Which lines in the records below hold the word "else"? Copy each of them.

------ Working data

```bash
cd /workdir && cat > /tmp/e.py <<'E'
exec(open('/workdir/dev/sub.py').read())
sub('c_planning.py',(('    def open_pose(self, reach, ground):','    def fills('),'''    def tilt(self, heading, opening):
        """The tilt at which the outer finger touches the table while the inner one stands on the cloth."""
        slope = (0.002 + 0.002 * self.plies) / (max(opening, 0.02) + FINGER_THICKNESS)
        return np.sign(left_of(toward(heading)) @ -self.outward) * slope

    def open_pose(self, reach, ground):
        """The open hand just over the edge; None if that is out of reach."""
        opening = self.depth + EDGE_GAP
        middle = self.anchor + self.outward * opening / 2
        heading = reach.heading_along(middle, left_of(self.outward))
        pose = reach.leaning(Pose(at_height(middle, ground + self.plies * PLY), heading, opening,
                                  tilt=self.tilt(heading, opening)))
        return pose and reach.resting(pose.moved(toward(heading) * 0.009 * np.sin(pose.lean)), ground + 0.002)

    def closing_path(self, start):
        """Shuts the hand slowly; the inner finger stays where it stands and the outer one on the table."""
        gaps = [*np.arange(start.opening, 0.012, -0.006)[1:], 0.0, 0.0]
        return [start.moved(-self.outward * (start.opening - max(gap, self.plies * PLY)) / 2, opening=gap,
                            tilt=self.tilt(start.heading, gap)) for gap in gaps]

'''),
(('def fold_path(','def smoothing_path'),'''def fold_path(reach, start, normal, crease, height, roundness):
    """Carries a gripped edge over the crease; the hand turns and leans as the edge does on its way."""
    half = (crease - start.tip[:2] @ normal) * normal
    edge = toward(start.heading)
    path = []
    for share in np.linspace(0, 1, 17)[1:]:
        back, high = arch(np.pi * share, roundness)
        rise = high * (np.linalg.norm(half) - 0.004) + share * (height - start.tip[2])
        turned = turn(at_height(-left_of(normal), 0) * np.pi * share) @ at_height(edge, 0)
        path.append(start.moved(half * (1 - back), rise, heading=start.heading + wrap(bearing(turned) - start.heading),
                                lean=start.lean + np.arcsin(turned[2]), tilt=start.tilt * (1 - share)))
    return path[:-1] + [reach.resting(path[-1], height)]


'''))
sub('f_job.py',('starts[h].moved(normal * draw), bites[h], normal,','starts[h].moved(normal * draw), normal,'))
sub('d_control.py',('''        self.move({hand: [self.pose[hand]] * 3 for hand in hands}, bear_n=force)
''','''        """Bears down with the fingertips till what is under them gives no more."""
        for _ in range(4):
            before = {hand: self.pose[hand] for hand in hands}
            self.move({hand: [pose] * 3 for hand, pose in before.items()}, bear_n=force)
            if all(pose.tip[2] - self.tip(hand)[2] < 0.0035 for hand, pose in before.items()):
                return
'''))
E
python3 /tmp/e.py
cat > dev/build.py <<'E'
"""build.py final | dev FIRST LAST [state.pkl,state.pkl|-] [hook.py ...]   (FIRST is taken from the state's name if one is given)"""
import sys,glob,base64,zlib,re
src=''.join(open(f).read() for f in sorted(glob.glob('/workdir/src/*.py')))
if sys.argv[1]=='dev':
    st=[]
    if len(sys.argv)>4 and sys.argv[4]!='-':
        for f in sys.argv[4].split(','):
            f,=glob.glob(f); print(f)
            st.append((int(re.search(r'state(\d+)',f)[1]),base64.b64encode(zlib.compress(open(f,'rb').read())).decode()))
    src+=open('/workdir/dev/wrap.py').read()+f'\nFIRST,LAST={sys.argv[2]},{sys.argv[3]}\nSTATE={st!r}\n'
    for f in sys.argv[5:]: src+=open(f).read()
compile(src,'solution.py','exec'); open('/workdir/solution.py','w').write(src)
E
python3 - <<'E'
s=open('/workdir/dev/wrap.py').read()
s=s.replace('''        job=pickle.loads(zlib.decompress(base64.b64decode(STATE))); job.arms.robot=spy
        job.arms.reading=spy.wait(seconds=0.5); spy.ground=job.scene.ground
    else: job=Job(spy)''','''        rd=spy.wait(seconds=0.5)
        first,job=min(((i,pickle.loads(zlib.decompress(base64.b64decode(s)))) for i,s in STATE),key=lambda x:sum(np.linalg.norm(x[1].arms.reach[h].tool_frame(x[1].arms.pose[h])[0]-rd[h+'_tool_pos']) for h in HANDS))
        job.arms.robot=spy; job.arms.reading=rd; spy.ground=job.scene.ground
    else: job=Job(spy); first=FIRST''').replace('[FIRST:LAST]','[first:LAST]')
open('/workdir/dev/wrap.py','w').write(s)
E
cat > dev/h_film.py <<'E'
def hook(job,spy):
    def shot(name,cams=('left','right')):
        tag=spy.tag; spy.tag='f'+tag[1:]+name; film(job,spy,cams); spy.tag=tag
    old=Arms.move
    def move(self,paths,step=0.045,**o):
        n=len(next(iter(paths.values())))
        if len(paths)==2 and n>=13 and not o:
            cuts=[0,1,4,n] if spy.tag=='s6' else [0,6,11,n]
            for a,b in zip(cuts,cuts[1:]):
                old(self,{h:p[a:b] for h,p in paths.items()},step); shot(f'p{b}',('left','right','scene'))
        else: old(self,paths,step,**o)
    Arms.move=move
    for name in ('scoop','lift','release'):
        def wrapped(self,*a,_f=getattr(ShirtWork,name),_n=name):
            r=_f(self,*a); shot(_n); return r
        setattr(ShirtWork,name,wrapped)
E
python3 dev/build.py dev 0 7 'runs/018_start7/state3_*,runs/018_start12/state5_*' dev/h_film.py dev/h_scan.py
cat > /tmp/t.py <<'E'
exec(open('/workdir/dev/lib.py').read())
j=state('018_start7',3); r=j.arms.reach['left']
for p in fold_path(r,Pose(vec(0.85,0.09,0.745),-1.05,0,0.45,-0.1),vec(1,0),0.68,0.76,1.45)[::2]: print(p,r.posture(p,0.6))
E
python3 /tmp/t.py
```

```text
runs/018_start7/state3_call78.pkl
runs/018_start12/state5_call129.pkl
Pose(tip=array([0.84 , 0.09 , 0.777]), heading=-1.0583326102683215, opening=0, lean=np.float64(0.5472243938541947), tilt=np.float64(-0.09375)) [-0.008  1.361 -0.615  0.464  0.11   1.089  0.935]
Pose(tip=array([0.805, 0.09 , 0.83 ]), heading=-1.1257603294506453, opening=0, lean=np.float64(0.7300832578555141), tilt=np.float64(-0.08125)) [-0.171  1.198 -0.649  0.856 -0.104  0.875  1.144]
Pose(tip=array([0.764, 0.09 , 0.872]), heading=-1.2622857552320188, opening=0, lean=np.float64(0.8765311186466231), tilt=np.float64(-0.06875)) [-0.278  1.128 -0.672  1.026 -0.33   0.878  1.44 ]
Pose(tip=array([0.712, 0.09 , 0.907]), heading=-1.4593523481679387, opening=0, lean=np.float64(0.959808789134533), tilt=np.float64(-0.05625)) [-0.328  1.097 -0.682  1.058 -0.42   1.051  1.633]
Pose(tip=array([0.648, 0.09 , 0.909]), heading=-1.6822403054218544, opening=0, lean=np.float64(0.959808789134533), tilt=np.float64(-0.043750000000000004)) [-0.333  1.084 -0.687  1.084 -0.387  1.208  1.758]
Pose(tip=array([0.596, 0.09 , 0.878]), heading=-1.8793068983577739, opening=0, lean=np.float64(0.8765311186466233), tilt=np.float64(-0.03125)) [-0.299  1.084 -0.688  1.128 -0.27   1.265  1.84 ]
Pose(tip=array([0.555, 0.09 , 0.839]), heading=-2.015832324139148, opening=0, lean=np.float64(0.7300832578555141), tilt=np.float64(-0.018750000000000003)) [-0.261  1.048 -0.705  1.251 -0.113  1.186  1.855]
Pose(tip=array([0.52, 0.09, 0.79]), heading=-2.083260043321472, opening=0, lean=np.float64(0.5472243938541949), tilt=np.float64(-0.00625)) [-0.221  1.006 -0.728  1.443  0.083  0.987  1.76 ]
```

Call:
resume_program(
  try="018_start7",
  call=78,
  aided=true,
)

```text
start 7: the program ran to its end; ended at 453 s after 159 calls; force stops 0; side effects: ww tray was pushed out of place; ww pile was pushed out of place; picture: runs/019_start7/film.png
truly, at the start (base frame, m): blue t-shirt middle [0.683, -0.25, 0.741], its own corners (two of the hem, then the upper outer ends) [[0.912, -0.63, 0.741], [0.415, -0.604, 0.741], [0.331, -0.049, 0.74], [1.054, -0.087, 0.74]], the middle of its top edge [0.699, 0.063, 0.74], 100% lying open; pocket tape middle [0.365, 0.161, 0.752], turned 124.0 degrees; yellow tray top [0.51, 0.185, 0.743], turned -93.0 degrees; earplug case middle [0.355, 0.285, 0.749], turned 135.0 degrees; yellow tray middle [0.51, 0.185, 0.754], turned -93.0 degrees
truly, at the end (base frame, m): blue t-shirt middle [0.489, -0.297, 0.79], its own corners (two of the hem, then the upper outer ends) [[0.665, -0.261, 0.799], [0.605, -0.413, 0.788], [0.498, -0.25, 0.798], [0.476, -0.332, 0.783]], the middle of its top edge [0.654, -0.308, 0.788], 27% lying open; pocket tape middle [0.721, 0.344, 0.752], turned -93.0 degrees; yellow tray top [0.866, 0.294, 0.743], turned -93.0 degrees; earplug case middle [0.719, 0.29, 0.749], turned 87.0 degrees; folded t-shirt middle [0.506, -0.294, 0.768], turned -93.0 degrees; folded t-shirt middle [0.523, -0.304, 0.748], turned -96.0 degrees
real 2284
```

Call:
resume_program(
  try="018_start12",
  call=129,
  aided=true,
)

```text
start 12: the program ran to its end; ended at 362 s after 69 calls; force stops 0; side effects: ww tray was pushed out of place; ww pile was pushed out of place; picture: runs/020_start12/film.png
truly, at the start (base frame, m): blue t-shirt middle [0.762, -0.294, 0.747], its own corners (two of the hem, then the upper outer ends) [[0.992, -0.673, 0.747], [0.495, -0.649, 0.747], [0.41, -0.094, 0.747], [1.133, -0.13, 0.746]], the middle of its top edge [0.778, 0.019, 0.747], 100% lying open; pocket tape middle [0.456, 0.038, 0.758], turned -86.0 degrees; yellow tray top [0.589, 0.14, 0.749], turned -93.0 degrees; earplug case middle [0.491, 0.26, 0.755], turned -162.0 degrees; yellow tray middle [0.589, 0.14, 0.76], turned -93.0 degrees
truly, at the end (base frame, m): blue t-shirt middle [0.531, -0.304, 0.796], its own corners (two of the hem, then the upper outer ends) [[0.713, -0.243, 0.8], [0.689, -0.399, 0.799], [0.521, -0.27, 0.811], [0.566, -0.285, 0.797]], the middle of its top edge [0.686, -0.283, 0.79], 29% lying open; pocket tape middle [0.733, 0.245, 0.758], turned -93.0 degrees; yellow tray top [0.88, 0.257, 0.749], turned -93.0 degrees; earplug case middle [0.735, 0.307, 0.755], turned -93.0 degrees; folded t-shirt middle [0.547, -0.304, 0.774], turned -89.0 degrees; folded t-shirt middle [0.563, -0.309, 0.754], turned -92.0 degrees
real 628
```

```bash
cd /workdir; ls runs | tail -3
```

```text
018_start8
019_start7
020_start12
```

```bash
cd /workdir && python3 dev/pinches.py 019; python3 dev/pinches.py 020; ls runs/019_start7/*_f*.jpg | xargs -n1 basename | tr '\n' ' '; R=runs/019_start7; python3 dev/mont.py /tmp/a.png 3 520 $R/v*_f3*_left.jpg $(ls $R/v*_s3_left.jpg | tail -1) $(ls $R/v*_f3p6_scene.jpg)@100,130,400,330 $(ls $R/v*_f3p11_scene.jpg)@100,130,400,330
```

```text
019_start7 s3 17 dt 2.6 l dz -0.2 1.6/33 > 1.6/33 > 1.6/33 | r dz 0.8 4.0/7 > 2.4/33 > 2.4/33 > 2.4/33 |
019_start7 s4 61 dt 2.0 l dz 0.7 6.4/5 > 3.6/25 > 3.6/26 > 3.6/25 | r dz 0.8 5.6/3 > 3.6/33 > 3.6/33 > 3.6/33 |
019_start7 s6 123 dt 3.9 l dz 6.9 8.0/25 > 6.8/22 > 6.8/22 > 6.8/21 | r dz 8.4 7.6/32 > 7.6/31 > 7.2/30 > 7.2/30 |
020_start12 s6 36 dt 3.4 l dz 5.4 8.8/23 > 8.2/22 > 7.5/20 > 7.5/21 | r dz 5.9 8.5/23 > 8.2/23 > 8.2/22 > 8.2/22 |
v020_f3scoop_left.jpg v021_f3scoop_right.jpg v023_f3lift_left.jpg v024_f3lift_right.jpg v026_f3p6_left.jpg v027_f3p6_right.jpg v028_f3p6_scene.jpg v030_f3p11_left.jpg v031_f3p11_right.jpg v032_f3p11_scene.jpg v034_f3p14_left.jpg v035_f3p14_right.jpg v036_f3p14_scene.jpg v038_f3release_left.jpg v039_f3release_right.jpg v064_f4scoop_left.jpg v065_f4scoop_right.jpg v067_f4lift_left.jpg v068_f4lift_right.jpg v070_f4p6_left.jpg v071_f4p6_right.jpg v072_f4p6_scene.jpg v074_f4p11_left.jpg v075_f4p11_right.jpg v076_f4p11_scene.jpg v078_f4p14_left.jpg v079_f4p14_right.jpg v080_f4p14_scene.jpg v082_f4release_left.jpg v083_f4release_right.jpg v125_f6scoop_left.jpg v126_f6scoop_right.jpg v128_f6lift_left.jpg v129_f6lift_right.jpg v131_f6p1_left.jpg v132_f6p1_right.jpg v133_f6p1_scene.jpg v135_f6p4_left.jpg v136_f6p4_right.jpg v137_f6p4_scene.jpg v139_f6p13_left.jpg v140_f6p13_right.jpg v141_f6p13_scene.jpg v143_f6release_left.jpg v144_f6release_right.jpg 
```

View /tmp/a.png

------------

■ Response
    else: job=Job(spy)''','''        rd=spy.wait(seconds=0.5)
    else: job=Job(spy); first=FIRST''').replace('[FIRST:LAST]','[first:LAST]')
            cuts=[0,1,4,n] if spy.tag=='s6' else [0,6,11,n]
        else: old(self,paths,step,**o)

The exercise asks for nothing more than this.